For those who don’t know, I live in the part of Connecticut slammed in the
weekend’s unseasonable snowstorm. The snow’s weight on the still-leafy branches took out trees and snapped power lines. Transformers and substations have blown out, but blocked roads prevent crews from reaching them. My hometown of Middletown, with its 31,000 people, has been in the dark since early Sunday morning.

Tonight, I and some neighbors ran buckets of candy from front porch to front porch, through the back yards, while parents trooped front door to front door along the sidewalks. We met children with cheery calls of “trick or treat” and lighted candes, and called out “beautiful costumes!” to kids we had already seen To be fair, the parents organized this. We just executed their plan from the shadows — an impromptu tech crew for a bit of street theater.

Tonight’s dinner was a couple of steaks and a few pork chops from the fridge hastily cooked over a backyard fire. It’s 52 degrees in the house, supposed to be 34 tonight outside.

There’s a generator running at the senior apartments across the street. My dad has a friend in another nursing home where the power and water is out. I see lights in the upper floors of an office tower in downtown, a block or two away. No other lights —  the university power station is offline at Wesleyan and classes are cancelled. Half the students have gone home. The others are buying junk food from rite aid to sustain them.

The power company crews say we’ll have power tonight when they drive by in their trucks.

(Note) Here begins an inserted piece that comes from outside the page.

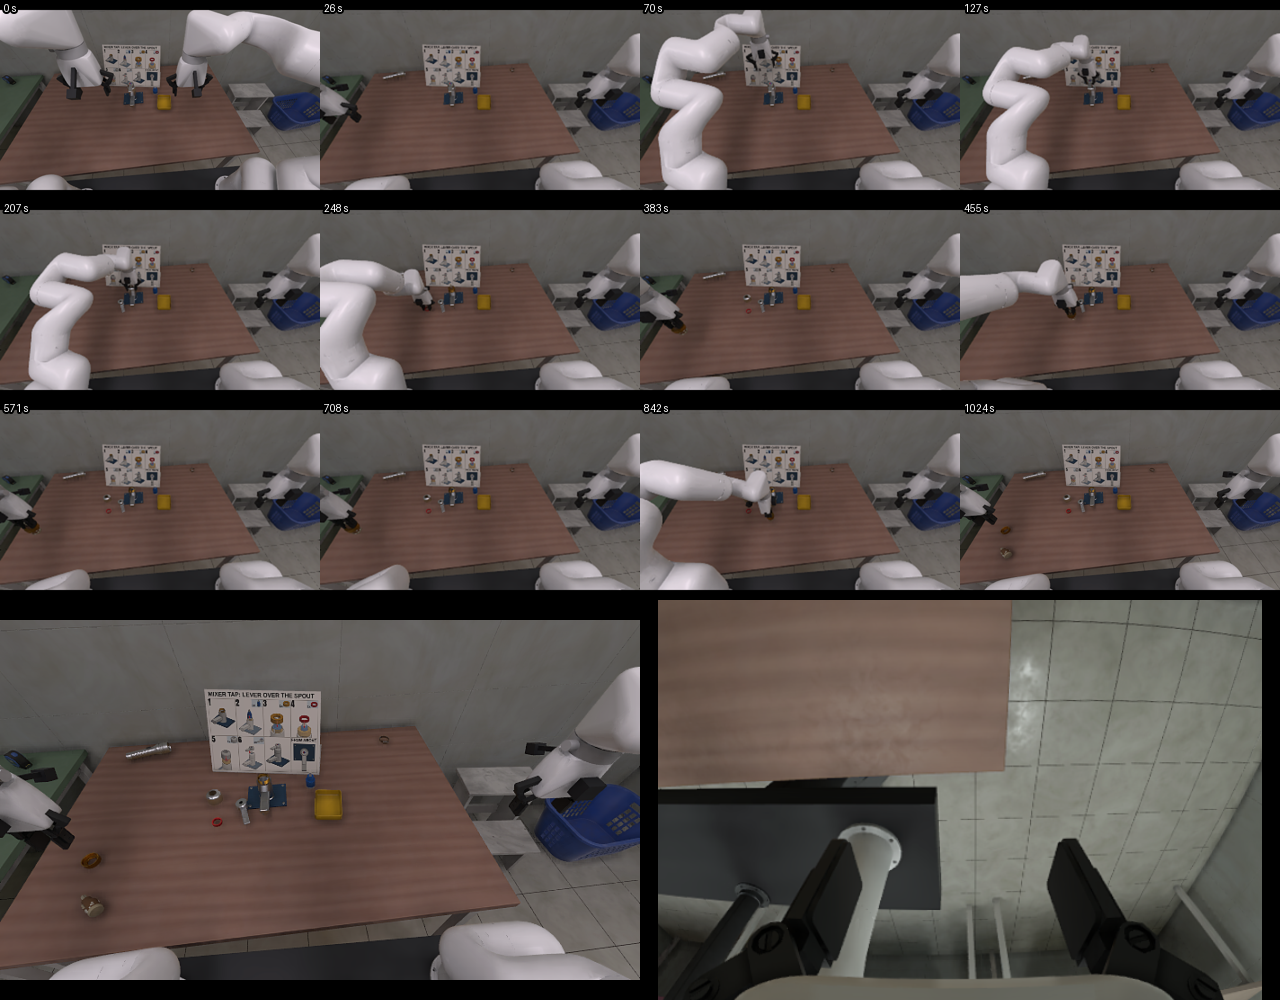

The robo-call from the same company says we won’t have power for a week or more.

The school where I teach is trying to make assignments available over the
Internet. We were closed today, will be closed tomorrow, maybe closed all week or more. I’ve sent my assignments by voicemail, text message, and email from my “smart phone”.

My dad has heat and light. So does my girlfriend. Both want me “safe” with them. Two people both a long way away in the dark.

The three closest grocery stores are mostly closed down. Day old bread sells for fresh prices. The soft produce and lettuce is gone. Beans, peas, carrots in cans can be had. Apples sure. Meat, veggies no. The gas stations can’t work their pumps. No electricity to pull the fuel from underground tanks.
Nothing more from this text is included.